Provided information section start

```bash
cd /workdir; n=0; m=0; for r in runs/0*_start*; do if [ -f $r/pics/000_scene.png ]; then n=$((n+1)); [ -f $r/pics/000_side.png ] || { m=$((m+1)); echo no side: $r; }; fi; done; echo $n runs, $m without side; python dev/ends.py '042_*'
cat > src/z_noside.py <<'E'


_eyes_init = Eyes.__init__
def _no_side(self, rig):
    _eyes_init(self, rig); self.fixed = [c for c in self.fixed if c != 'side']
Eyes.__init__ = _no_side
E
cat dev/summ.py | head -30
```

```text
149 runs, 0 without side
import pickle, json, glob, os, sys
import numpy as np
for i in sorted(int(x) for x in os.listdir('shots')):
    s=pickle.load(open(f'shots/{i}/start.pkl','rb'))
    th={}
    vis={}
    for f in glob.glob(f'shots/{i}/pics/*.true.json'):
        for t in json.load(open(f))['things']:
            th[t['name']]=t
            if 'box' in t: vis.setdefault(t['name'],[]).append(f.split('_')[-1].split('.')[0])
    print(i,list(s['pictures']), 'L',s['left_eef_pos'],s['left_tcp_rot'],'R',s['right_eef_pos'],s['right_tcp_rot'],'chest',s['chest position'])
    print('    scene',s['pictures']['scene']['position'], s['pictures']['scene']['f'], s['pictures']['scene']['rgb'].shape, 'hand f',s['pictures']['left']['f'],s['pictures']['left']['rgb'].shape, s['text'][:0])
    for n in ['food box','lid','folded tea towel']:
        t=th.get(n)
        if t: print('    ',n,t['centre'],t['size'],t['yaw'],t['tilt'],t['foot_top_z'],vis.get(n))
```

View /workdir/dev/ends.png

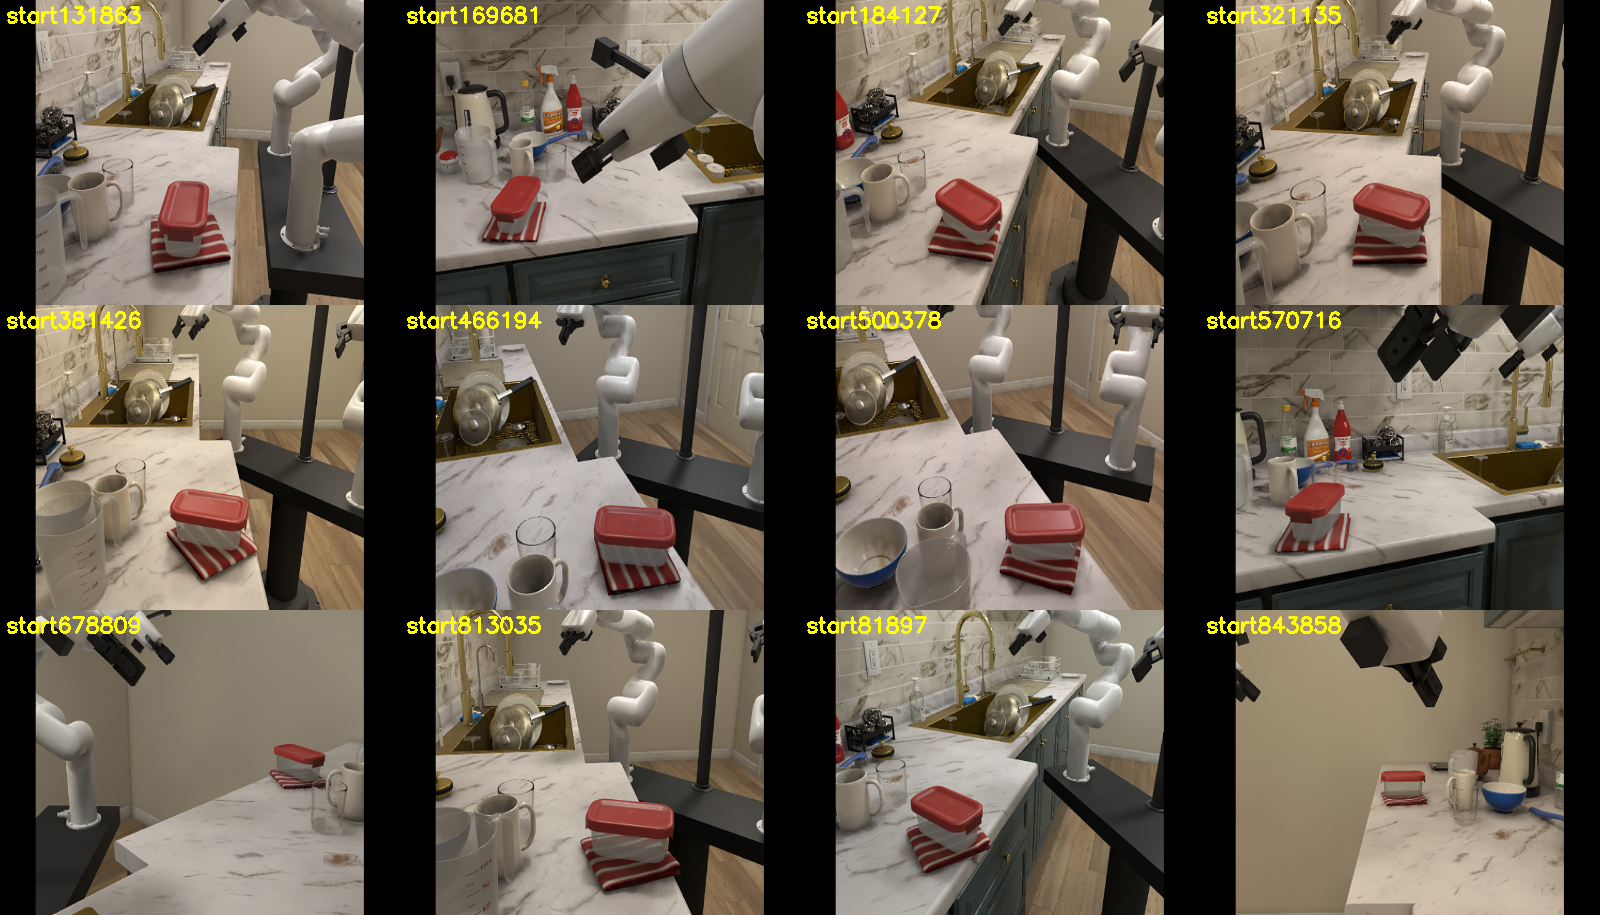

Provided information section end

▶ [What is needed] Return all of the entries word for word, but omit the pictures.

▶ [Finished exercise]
```bash
cd /workdir; n=0; m=0; for r in runs/0*_start*; do if [ -f $r/pics/000_scene.png ]; then n=$((n+1)); [ -f $r/pics/000_side.png ] || { m=$((m+1)); echo no side: $r; }; fi; done; echo $n runs, $m without side; python dev/ends.py '042_*'
cat > src/z_noside.py <<'E'


_eyes_init = Eyes.__init__
def _no_side(self, rig):
    _eyes_init(self, rig); self.fixed = [c for c in self.fixed if c != 'side']
Eyes.__init__ = _no_side
E
cat dev/summ.py | head -30
```

```text
149 runs, 0 without side
import pickle, json, glob, os, sys
import numpy as np
for i in sorted(int(x) for x in os.listdir('shots')):
    s=pickle.load(open(f'shots/{i}/start.pkl','rb'))
    th={}
    vis={}
    for f in glob.glob(f'shots/{i}/pics/*.true.json'):
        for t in json.load(open(f))['things']:
            th[t['name']]=t
            if 'box' in t: vis.setdefault(t['name'],[]).append(f.split('_')[-1].split('.')[0])
    print(i,list(s['pictures']), 'L',s['left_eef_pos'],s['left_tcp_rot'],'R',s['right_eef_pos'],s['right_tcp_rot'],'chest',s['chest position'])
    print('    scene',s['pictures']['scene']['position'], s['pictures']['scene']['f'], s['pictures']['scene']['rgb'].shape, 'hand f',s['pictures']['left']['f'],s['pictures']['left']['rgb'].shape, s['text'][:0])
    for n in ['food box','lid','folded tea towel']:
        t=th.get(n)
        if t: print('    ',n,t['centre'],t['size'],t['yaw'],t['tilt'],t['foot_top_z'],vis.get(n))
```

View /workdir/dev/ends.png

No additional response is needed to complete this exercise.